The bulk of it was finished when the lockdowns ended, though the reviewing process dragged on subsequently. “I wouldn’t leave it alone.” He found the dialogue easy enough but the rewriting “tedious”.
The central character is a lawyer, who lives in Devonport. The rest of the cast includes the lawyer’s young sidekick, a conniving landlord, a couple of police officers and one or two judges.
“The courtroom scenes are pretty realistic,” McCartney says. “There are judges who will recognise themselves.” That said, McCartney’s treatment of them might reflect the fact his own courtroom career is ongoing. “I treat all the judges well,” he notes with a smile.
He has ideas for a sequel, perhaps following the adventures of that young legal offsider, though McCartney’s work as a barrister specialising in land and construction law keeps him busy for now.
His next writing project seems more likely to be the packaging of a popular series of blogs he wrote and posted during a 41-day solo overland journey he made in September and October last year from the Atlantic coast of Western Europe to China. “Mostly sand,” he says wryly of the journey which took him through the likes of Azerbaijan and Uzbekistan, generally traveling by rail and bus.

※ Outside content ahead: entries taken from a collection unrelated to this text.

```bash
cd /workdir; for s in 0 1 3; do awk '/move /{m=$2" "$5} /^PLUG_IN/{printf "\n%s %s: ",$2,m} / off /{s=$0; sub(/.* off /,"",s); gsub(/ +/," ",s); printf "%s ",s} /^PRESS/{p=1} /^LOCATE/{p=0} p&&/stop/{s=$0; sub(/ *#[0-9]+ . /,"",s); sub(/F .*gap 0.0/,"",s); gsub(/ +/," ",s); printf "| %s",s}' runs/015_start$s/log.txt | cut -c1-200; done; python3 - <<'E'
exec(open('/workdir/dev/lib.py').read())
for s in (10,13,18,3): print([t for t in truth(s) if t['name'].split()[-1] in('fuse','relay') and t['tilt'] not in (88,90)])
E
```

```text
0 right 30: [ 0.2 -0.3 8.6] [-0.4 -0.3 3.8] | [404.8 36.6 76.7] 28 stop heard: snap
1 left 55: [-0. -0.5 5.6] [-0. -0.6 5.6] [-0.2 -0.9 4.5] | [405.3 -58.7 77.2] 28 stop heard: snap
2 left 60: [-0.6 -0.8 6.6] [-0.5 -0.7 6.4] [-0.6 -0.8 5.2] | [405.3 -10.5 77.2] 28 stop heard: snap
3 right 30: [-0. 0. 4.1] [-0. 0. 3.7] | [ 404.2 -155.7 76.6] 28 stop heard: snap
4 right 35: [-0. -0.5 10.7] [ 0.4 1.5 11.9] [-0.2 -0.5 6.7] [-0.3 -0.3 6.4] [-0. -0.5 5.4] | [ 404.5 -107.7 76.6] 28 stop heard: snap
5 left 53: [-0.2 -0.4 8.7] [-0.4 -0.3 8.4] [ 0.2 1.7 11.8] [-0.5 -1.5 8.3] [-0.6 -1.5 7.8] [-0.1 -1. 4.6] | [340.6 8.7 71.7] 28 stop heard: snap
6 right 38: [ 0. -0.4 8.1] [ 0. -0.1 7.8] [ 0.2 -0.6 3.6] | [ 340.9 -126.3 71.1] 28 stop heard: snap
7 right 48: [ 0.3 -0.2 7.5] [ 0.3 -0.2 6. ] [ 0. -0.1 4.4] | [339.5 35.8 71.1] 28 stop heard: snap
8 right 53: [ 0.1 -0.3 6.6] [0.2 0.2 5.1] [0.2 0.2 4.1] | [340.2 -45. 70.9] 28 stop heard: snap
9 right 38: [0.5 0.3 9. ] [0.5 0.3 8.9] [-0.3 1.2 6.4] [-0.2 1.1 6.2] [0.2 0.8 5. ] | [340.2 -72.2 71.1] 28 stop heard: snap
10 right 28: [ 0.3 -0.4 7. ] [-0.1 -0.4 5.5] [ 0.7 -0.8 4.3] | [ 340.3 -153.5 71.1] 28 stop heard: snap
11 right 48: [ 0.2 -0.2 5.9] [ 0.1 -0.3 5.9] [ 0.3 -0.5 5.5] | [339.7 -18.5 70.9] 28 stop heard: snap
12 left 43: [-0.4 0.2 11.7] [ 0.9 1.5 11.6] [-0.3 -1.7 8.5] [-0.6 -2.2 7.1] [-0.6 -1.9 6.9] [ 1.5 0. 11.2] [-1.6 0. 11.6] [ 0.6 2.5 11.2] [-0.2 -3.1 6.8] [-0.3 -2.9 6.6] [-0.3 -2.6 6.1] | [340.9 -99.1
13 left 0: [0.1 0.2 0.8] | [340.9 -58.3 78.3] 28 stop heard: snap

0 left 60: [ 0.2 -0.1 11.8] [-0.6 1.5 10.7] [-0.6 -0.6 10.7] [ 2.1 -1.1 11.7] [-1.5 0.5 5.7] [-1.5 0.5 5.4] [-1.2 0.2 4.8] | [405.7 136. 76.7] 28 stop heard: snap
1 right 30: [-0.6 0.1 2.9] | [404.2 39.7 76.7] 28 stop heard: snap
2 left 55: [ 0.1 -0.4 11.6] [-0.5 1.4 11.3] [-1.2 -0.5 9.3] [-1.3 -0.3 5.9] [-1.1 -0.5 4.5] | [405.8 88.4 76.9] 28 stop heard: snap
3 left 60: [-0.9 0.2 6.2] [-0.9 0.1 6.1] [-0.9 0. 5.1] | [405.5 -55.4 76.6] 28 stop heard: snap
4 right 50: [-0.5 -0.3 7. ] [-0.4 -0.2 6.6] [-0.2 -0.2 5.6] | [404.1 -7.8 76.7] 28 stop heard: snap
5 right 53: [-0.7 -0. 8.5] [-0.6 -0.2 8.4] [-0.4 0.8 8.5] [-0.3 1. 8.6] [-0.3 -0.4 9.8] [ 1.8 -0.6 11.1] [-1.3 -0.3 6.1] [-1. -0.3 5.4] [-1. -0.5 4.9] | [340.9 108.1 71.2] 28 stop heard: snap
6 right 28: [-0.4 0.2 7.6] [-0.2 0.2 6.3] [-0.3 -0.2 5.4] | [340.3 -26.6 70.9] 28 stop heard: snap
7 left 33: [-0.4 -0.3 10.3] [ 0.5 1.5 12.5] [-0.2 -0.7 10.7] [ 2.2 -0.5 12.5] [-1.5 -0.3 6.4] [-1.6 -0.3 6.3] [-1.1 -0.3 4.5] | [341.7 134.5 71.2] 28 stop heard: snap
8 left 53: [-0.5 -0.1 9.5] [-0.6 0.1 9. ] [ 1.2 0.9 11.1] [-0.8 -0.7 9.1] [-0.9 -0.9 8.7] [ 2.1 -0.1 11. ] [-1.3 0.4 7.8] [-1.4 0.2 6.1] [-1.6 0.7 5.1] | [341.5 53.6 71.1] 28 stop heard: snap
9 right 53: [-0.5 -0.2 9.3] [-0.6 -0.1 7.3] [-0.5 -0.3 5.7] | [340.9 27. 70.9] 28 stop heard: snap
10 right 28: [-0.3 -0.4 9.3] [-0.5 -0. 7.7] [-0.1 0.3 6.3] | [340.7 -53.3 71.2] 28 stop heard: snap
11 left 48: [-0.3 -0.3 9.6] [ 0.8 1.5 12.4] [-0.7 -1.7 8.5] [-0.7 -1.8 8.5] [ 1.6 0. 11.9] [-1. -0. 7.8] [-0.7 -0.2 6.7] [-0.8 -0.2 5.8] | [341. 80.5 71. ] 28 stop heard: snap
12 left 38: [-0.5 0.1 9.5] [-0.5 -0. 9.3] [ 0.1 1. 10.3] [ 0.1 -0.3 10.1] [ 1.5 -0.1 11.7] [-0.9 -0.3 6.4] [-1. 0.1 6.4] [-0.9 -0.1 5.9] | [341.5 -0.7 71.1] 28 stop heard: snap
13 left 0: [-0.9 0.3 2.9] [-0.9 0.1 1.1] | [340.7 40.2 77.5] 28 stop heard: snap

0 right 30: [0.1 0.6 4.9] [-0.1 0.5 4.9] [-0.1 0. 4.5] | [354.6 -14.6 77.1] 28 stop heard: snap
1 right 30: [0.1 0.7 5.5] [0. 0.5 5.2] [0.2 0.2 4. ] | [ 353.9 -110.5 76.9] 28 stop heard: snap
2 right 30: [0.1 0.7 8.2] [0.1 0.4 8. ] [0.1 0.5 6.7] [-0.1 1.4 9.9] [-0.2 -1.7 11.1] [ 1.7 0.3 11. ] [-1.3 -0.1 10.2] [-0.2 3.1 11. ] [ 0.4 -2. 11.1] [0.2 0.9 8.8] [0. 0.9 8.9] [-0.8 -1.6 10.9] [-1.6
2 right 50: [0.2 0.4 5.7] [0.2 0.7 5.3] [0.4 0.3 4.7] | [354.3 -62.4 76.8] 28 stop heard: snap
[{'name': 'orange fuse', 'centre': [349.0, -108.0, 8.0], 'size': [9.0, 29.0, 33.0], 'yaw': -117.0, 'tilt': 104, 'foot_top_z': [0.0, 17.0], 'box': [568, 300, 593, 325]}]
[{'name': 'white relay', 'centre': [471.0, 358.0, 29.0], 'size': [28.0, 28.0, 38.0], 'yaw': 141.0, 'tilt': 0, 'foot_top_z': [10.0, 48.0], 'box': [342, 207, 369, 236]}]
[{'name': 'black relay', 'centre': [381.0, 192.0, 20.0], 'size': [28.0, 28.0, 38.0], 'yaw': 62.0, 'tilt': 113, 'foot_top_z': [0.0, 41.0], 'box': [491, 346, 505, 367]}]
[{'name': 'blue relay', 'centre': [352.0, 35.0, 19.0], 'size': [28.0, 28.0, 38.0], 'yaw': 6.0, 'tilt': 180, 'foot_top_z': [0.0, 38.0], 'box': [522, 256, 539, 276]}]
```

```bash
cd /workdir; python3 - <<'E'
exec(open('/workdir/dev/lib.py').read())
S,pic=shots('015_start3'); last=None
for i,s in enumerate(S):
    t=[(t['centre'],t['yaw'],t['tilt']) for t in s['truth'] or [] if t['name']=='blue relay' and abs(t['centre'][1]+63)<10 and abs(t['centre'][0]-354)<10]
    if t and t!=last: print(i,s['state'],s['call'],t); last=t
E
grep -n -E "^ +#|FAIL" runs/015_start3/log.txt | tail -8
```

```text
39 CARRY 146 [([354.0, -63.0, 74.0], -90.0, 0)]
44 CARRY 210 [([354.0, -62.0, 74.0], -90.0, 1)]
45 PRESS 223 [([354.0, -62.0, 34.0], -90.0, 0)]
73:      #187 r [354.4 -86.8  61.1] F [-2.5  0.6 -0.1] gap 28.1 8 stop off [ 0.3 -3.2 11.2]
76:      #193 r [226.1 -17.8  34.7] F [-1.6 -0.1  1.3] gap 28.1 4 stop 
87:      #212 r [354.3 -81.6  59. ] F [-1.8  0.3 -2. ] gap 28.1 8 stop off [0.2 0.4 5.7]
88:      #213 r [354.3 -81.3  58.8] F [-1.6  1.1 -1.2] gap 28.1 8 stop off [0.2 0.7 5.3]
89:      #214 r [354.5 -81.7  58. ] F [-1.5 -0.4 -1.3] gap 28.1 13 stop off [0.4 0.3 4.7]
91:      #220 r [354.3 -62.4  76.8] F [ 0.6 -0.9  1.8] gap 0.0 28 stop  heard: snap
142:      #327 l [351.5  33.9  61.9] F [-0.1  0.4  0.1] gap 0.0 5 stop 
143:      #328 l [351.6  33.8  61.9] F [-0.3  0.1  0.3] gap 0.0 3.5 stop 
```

A first attempt at the trip, in 2019, began in Dunkirk, included a swim across the Dardanelles Strait in Turkey and continued as far as Iran before a leg infection forced him to call it off.
This year’s version, starting in Amsterdam, followed a different route. “Parts of it were a lot better than I expected,” he says, mentioning Tbilisi in Georgia as a particular highlight.
Eventual arrival in Hong Kong was a “huge relief”, after the trials of negotiating China’s packed rail services.

“The courtroom scenes are pretty realistic,” McCartney says. “There are judges who will recognise themselves.”

The travel should be simpler when he and Donna and their sons head to Paris to see Eliza compete again on the Olympic stage in early August, though McCartney expects the women’s pole-vault to generate sufficient tension in itself.
“It’s stressful watching that stuff,” he admits.
Injury prevented Rio 2016 bronze-medallist Eliza from competing at the Tokyo Games in 2021 and Commonwealth Games in Birmingham in 2022, but she has had a heartening return to form since then.
William was watching in Glasgow in February when she soared to a silver medal at the World Athletics Indoor Championships. “It’s nice to have her reasonably healthy,” he says.
Both parents had a school-days sporting background, Donna as a gymnast and William as a self-described “adequate” high jumper who came third in the national secondary school champs in the sixth form before opting to prioritise rugby in his final year.
Surprisingly, it was the high jump rather than rugby injuries that took a long-term toll: the effect on his teenage frame of the Fosbury flop, which puts particular strain on one leg, is thought to have contributed to him having to undergo a hip replacement not too long before that first, truncated, overland adventure.
He has had an ankle replacement in the other leg since then, but at age 61 remains physically active, ocean swimming all year round, cycling and skiing. The lanky resemblance to his famous daughter is easy to pick.
McCartney recalls Eliza being physically adept even as a young infant, effortlessly sitting up from a reclined position in her cot. “She was always very athletic, from day one.” At primary school, “she immediately started winning running races and it carried on from there”.
When she comes to compete in Paris, New Zealand athletics fans will be on the edge of their seats, hoping she can add even more lustre to her determined come-back.
They might also spare a thought for a certain dad in the stands, going through his own competition anxiety.
“You can’t do anything about it,” he says. “You’re just sitting there biting your nails.”